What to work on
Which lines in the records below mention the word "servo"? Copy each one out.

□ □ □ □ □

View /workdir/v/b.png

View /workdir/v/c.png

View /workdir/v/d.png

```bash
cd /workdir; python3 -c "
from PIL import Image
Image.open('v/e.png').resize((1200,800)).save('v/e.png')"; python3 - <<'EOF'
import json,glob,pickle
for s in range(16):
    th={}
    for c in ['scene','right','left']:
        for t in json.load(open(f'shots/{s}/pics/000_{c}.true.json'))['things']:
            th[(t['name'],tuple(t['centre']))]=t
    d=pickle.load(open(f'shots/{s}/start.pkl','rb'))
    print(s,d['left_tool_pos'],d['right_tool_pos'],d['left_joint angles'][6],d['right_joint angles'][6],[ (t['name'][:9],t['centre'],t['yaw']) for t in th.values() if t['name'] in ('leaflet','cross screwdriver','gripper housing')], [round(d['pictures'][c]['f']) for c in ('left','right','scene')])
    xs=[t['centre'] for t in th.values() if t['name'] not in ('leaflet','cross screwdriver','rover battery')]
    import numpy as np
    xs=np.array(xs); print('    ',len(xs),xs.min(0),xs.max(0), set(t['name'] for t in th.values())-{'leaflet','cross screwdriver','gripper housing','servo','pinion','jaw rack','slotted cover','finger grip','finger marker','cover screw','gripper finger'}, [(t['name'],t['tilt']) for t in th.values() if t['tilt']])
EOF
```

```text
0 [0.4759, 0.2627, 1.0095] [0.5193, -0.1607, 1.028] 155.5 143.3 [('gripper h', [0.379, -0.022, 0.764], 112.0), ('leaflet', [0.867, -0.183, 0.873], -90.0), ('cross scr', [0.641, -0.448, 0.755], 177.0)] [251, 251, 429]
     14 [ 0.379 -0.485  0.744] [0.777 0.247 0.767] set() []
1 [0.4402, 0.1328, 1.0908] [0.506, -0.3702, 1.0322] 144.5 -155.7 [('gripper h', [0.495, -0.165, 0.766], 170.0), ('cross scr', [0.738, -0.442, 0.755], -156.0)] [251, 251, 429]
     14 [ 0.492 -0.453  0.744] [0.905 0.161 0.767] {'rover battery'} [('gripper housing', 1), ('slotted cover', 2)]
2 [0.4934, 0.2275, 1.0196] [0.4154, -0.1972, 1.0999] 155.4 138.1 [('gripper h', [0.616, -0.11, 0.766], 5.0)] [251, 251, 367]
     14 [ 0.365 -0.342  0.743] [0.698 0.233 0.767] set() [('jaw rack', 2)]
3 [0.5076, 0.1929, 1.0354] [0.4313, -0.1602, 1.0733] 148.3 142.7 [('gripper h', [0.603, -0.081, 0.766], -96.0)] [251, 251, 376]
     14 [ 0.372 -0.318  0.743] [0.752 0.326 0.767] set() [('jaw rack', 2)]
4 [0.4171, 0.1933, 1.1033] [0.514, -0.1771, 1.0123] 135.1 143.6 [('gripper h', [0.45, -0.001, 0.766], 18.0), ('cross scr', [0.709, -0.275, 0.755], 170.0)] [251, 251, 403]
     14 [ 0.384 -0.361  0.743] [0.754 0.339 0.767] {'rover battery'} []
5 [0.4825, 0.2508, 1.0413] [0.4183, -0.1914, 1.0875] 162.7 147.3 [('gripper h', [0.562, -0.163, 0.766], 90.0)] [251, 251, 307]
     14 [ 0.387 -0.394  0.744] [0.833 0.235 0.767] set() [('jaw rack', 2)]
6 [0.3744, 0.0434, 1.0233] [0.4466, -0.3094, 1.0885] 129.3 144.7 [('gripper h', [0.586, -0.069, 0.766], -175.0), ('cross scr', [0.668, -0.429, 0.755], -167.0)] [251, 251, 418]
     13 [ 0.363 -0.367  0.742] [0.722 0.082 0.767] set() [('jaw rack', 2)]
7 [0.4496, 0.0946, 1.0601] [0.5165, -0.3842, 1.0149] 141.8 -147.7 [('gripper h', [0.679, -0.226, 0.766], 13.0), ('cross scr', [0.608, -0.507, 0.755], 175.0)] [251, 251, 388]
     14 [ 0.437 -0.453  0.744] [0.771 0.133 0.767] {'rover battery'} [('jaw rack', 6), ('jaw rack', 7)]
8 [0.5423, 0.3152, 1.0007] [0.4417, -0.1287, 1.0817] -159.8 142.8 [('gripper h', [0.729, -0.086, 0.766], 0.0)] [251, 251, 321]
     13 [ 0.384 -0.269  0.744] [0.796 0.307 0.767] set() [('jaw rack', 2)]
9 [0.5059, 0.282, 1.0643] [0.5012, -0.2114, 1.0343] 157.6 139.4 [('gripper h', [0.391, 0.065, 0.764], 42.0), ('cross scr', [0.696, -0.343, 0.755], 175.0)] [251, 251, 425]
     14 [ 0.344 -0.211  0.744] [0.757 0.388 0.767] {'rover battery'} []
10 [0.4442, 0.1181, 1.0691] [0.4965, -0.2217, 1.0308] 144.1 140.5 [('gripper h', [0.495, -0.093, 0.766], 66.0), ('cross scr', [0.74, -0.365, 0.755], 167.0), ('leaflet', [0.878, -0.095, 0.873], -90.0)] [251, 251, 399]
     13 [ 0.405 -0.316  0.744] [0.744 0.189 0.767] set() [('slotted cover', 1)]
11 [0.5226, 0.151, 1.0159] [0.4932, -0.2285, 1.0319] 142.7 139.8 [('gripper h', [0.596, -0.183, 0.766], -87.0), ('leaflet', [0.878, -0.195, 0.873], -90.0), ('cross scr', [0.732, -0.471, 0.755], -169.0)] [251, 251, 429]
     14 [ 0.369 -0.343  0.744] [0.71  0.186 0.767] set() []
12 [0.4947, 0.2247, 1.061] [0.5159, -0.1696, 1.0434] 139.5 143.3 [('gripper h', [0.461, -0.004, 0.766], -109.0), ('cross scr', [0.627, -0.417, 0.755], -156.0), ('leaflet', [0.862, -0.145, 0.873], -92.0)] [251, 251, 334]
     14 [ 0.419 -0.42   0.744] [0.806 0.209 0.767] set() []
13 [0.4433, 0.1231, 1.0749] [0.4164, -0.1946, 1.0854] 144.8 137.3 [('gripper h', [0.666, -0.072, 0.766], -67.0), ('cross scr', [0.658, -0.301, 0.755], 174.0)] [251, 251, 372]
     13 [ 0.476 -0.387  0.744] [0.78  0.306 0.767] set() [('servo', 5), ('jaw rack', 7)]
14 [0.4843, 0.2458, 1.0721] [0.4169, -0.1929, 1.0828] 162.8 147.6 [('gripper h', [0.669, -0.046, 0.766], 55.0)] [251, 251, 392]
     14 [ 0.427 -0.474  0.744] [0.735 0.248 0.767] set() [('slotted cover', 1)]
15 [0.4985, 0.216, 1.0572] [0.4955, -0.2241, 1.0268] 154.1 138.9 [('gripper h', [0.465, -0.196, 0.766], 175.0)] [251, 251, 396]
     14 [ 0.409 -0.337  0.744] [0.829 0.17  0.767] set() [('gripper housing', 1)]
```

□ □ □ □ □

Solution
    xs=np.array(xs); print('    ',len(xs),xs.min(0),xs.max(0), set(t['name'] for t in th.values())-{'leaflet','cross screwdriver','gripper housing','servo','pinion','jaw rack','slotted cover','finger grip','finger marker','cover screw','gripper finger'}, [(t['name'],t['tilt']) for t in th.values() if t['tilt']])
     13 [ 0.476 -0.387  0.744] [0.78  0.306 0.767] set() [('servo', 5), ('jaw rack', 7)]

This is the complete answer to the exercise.